PHT-CAD: Efficient CAD Parametric Primitive Analysis with Progressive Hierarchical Tuning
- URL: http://arxiv.org/abs/2503.18147v2
- Date: Wed, 26 Mar 2025 10:42:11 GMT
- Title: PHT-CAD: Efficient CAD Parametric Primitive Analysis with Progressive Hierarchical Tuning
- Authors: Ke Niu, Yuwen Chen, Haiyang Yu, Zhuofan Chen, Xianghui Que, Bin Li, Xiangyang Xue,
- Abstract summary: ParaCAD comprises over 10 million annotated drawings for training and 3,000 real-world industrial drawings with complex topological structures and physical constraints for test.<n> PHT-CAD is a novel 2D PPA framework that harnesses the modality alignment and reasoning capabilities of Vision-Language Models.
- Score: 52.681829043446044
- License: http://arxiv.org/licenses/nonexclusive-distrib/1.0/
- Abstract: Computer-Aided Design (CAD) plays a pivotal role in industrial manufacturing, yet 2D Parametric Primitive Analysis (PPA) remains underexplored due to two key challenges: structural constraint reasoning and advanced semantic understanding. To tackle these challenges, we first propose an Efficient Hybrid Parametrization (EHP) for better representing 2D engineering drawings. EHP contains four types of atomic component i.e., point, line, circle, and arc). Additionally, we propose PHT-CAD, a novel 2D PPA framework that harnesses the modality alignment and reasoning capabilities of Vision-Language Models (VLMs) for precise engineering drawing analysis.
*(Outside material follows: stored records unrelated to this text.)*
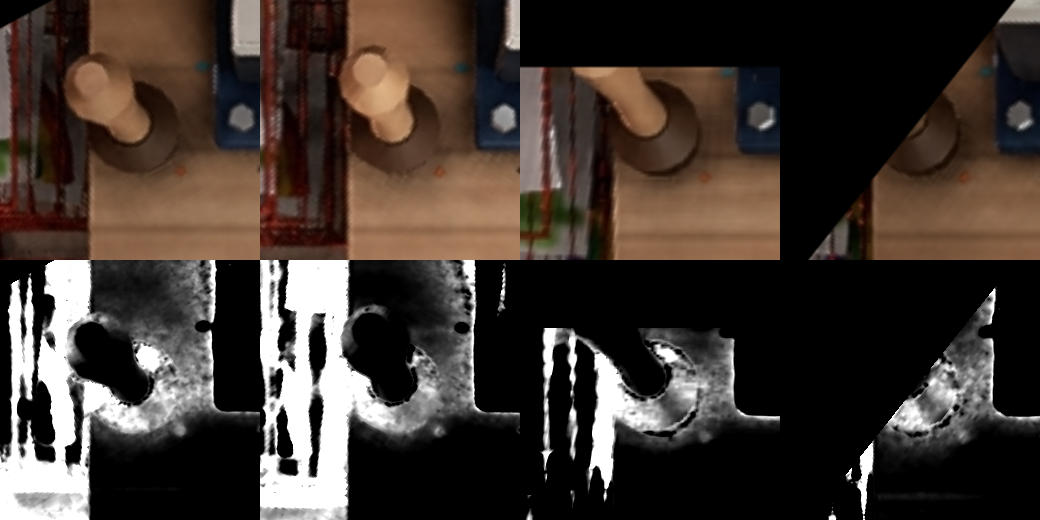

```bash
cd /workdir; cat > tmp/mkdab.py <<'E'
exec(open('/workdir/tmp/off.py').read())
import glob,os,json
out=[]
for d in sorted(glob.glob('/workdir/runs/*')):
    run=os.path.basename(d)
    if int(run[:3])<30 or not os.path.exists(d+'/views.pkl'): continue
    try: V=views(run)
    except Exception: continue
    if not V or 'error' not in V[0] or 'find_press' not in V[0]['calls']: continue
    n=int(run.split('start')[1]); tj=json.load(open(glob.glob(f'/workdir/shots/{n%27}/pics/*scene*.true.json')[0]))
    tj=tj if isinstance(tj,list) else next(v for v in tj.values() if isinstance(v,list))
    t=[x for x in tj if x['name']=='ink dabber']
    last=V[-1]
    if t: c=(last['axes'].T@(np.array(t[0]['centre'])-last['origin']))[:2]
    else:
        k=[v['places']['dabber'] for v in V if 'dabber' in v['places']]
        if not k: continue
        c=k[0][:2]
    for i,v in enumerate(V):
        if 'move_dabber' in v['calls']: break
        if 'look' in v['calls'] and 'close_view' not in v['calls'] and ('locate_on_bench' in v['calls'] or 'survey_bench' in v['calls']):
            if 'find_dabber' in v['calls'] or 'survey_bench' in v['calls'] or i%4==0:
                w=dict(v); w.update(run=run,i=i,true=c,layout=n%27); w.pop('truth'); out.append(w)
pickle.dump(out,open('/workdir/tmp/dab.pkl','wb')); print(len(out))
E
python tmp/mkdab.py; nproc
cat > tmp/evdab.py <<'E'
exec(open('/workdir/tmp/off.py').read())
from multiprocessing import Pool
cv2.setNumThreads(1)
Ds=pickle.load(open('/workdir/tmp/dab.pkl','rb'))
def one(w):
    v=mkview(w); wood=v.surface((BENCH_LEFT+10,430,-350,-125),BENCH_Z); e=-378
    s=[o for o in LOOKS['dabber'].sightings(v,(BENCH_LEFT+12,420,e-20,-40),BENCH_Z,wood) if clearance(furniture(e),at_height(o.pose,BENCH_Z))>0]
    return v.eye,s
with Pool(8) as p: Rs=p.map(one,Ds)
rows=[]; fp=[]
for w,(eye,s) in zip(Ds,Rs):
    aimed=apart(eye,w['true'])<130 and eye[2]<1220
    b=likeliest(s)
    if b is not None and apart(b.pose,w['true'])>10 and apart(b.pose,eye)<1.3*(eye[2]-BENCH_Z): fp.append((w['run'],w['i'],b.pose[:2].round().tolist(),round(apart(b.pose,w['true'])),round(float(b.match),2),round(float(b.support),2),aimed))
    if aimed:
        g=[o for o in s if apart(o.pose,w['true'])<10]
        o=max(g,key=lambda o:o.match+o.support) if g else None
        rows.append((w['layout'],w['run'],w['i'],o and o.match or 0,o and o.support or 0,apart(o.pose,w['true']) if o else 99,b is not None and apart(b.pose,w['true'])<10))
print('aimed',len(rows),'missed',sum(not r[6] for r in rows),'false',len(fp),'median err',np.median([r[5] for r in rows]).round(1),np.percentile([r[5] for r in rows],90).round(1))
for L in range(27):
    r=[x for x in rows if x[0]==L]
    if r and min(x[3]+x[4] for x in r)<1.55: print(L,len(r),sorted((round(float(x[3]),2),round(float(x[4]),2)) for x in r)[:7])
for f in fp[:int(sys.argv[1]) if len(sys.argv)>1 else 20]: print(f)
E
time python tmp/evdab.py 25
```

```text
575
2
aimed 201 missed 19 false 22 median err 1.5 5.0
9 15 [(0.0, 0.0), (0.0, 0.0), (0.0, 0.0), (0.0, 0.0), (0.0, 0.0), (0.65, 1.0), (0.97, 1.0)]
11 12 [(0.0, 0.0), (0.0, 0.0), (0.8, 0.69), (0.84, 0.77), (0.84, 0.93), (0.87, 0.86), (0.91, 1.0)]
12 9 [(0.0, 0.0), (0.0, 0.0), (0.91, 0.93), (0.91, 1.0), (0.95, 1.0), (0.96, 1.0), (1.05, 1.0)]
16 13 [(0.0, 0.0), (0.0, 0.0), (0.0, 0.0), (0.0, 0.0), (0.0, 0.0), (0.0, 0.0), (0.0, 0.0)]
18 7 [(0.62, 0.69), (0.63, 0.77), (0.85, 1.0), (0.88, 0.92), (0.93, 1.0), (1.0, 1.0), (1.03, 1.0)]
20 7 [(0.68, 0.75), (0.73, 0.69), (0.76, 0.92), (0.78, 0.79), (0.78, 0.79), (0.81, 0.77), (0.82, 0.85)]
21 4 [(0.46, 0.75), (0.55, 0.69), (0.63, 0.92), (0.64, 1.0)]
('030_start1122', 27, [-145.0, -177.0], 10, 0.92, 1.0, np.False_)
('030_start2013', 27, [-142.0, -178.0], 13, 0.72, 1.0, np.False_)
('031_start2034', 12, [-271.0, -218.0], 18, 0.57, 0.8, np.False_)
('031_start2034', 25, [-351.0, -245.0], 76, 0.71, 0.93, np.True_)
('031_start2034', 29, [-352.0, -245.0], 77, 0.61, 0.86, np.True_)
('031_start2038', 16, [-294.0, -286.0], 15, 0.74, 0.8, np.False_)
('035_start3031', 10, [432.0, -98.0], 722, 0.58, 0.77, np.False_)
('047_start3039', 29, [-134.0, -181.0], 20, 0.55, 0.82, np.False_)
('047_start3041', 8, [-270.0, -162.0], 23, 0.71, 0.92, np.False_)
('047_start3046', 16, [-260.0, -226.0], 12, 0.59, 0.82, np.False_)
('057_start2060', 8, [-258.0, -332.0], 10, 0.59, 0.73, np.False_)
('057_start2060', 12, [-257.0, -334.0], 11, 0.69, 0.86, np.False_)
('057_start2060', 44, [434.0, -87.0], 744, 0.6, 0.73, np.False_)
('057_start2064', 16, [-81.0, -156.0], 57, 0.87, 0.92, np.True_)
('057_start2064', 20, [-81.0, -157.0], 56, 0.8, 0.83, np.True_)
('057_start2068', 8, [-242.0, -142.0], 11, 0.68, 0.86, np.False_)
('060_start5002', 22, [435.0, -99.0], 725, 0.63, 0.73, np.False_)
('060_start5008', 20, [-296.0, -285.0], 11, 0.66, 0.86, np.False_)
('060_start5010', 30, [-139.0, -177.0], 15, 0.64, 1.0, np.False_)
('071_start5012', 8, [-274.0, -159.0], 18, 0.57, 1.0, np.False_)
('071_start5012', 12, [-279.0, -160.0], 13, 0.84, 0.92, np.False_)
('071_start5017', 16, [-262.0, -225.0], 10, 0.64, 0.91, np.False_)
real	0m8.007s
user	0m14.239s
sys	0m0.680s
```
In PHT-CAD, we introduce four dedicated regression heads to predict corresponding atomic components. To train PHT-CAD, a three-stage training paradigm Progressive Hierarchical Tuning (PHT) is proposed to progressively enhance PHT-CAD's capability to perceive individual primitives, infer structural constraints, and align annotation layers with their corresponding geometric representations. Considering that existing datasets lack complete annotation layers and real-world engineering drawings, we introduce ParaCAD, the first large-scale benchmark that explicitly integrates both the geometric and annotation layers. ParaCAD comprises over 10 million annotated drawings for training and 3,000 real-world industrial drawings with complex topological structures and physical constraints for test. Extensive experiments demonstrate the effectiveness of PHT-CAD and highlight the practical significance of ParaCAD in advancing 2D PPA research.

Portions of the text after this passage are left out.